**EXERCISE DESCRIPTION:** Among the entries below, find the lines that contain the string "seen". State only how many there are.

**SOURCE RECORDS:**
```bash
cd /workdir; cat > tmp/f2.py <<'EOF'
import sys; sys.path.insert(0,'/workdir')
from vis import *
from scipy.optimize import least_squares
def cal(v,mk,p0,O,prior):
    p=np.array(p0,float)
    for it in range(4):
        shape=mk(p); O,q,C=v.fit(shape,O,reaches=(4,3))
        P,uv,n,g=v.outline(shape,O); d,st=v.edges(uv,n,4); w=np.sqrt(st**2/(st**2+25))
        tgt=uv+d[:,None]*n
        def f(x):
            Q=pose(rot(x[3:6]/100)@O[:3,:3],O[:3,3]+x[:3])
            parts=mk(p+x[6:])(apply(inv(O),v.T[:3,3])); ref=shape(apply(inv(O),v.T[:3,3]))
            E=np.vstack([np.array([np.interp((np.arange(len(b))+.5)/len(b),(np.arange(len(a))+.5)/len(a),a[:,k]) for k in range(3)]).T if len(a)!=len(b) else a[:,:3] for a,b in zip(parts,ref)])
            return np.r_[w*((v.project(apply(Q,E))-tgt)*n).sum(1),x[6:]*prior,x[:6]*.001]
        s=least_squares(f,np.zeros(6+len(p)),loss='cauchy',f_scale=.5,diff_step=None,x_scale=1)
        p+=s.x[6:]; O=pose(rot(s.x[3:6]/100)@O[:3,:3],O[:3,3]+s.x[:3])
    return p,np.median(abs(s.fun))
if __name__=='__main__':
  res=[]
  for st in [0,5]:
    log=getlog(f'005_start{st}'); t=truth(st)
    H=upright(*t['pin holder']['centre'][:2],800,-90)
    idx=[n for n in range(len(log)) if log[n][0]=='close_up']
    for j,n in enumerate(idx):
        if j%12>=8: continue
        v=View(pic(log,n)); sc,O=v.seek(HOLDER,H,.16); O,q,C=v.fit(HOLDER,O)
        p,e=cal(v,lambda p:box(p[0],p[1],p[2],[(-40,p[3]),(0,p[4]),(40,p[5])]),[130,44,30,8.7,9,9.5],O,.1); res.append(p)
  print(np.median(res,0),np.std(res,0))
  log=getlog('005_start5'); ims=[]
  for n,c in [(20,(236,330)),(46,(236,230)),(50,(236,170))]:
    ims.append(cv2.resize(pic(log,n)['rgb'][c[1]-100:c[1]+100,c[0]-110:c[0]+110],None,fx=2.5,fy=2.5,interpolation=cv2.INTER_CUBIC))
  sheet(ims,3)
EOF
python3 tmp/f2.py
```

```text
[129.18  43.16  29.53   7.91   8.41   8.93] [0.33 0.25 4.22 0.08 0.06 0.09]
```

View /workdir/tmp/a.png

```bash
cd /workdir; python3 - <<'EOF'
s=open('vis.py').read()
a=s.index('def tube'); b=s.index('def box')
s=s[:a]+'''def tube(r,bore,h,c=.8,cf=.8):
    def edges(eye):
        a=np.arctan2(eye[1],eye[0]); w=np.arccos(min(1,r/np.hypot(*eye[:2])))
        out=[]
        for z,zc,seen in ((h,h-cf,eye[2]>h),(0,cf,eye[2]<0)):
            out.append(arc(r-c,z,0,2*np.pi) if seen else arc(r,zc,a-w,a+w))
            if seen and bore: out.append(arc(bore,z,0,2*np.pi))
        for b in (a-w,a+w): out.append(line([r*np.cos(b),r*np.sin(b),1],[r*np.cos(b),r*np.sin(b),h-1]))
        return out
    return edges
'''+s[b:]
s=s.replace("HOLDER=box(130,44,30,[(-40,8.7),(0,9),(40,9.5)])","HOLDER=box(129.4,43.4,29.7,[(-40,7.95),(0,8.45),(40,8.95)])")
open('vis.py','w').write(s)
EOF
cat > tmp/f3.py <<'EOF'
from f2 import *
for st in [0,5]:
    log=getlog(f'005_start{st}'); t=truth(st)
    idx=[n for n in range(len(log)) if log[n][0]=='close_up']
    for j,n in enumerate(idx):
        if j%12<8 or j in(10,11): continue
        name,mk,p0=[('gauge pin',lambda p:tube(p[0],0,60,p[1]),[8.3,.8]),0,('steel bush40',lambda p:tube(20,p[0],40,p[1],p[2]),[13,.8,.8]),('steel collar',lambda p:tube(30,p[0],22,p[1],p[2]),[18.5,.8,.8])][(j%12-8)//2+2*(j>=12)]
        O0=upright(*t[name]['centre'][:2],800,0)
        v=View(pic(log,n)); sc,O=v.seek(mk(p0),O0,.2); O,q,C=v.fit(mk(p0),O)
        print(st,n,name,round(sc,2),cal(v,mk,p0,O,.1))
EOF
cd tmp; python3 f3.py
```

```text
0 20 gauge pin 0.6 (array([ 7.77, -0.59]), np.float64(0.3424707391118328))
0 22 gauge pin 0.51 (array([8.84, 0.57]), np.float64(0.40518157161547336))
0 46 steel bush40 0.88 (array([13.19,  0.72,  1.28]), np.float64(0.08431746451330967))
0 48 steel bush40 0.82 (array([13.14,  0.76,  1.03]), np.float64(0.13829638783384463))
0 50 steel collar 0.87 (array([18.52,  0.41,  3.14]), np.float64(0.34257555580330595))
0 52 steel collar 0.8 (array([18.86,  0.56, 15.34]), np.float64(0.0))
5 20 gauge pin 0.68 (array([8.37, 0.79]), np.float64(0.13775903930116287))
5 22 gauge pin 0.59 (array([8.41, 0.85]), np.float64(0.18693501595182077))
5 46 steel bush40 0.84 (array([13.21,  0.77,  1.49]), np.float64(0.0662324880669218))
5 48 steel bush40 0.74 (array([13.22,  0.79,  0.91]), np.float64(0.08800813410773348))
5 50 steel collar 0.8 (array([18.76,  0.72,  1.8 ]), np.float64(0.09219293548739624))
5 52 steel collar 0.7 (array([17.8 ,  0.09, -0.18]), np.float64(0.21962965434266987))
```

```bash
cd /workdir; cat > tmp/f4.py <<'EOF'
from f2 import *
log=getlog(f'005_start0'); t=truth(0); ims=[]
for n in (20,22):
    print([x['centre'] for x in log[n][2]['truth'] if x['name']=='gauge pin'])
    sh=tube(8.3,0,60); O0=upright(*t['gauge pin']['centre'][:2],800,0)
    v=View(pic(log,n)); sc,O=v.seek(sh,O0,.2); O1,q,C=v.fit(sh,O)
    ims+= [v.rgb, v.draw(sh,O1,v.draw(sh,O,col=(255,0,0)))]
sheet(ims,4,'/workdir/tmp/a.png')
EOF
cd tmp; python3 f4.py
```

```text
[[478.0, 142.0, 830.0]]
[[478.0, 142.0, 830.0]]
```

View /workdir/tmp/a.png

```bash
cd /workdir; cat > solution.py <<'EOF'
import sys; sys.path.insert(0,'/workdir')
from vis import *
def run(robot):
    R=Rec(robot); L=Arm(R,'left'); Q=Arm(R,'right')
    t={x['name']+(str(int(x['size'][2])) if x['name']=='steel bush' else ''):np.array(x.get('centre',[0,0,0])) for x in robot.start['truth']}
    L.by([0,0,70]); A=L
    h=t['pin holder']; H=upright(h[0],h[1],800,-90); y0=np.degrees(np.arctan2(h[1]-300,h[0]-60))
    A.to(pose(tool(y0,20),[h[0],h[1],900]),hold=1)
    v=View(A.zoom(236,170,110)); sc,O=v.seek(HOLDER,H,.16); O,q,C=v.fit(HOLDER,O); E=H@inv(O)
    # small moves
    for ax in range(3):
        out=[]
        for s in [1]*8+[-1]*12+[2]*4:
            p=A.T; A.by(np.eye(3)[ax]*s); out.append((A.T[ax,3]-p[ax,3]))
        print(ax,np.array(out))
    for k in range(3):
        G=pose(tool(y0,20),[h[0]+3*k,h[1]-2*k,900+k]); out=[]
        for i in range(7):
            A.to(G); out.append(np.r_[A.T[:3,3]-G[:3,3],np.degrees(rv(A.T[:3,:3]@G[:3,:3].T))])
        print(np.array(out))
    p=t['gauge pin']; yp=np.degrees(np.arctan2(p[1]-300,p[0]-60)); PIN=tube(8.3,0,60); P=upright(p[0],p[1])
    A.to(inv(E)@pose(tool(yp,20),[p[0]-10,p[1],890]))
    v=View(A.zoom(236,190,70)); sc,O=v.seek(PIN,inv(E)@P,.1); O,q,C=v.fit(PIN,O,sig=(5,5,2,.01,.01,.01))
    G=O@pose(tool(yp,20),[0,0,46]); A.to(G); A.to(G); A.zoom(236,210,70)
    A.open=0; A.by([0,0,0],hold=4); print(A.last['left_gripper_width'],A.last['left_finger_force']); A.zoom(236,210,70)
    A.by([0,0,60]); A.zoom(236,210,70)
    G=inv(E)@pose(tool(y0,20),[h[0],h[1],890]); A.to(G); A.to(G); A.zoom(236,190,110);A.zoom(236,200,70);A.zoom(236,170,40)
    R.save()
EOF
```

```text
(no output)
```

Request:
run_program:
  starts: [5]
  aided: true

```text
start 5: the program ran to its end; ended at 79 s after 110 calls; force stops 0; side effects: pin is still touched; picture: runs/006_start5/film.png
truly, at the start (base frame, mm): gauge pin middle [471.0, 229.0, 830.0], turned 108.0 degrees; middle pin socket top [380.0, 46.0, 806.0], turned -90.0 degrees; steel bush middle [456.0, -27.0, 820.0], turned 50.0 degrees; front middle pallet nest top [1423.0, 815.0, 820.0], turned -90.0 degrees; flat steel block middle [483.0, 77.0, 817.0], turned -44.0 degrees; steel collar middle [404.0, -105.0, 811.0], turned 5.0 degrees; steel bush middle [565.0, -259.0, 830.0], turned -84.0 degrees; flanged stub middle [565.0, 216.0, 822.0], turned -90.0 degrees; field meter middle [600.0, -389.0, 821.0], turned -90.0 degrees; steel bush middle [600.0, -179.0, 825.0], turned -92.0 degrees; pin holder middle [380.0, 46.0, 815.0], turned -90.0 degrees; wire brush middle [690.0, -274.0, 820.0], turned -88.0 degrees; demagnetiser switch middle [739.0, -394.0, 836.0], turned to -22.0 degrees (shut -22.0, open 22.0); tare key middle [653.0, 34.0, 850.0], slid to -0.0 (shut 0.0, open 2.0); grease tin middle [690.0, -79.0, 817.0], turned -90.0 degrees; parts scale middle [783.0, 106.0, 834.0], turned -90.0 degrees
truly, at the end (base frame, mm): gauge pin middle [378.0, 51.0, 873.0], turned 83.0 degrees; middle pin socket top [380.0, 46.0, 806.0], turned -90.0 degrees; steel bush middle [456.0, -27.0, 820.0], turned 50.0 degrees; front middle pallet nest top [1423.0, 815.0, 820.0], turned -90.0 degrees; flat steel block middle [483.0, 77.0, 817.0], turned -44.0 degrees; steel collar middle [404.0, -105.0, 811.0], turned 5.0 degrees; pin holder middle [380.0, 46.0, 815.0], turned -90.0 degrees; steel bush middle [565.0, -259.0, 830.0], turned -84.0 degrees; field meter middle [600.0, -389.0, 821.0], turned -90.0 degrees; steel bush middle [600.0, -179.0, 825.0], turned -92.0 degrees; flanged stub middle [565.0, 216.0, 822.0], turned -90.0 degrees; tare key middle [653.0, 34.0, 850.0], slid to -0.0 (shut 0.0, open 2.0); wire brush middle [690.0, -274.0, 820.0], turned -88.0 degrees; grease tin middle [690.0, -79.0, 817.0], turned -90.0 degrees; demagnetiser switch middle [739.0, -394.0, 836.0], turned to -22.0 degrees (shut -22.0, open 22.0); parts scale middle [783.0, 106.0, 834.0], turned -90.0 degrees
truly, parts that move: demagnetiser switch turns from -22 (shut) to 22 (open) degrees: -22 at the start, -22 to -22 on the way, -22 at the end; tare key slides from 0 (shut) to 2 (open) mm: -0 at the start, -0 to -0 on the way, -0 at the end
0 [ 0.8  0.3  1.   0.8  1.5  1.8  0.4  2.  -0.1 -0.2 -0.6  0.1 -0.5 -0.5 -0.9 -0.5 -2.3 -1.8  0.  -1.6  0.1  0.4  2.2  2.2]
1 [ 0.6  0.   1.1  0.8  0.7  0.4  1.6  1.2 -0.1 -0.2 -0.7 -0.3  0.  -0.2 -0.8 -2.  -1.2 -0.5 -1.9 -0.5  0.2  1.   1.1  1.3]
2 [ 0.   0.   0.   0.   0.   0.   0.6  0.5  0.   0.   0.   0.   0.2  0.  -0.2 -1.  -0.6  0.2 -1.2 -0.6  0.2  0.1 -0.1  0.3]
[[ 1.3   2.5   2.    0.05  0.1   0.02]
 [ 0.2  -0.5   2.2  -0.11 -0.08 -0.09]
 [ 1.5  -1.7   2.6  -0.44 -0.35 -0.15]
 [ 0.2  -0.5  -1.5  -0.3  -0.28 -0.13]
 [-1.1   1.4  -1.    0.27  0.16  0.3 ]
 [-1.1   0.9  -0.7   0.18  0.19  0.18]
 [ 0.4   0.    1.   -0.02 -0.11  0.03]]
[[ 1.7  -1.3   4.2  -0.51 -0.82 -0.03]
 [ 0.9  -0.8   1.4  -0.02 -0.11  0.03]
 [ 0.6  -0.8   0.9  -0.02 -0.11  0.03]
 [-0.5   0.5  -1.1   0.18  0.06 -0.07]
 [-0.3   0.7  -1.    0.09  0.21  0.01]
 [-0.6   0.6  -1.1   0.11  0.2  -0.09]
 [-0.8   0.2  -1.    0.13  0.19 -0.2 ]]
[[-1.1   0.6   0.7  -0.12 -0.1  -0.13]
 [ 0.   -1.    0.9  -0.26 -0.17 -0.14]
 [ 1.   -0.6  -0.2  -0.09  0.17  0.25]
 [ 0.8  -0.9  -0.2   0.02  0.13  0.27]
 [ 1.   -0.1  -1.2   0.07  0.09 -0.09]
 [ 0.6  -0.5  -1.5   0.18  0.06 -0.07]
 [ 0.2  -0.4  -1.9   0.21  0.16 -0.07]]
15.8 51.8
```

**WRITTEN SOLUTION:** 3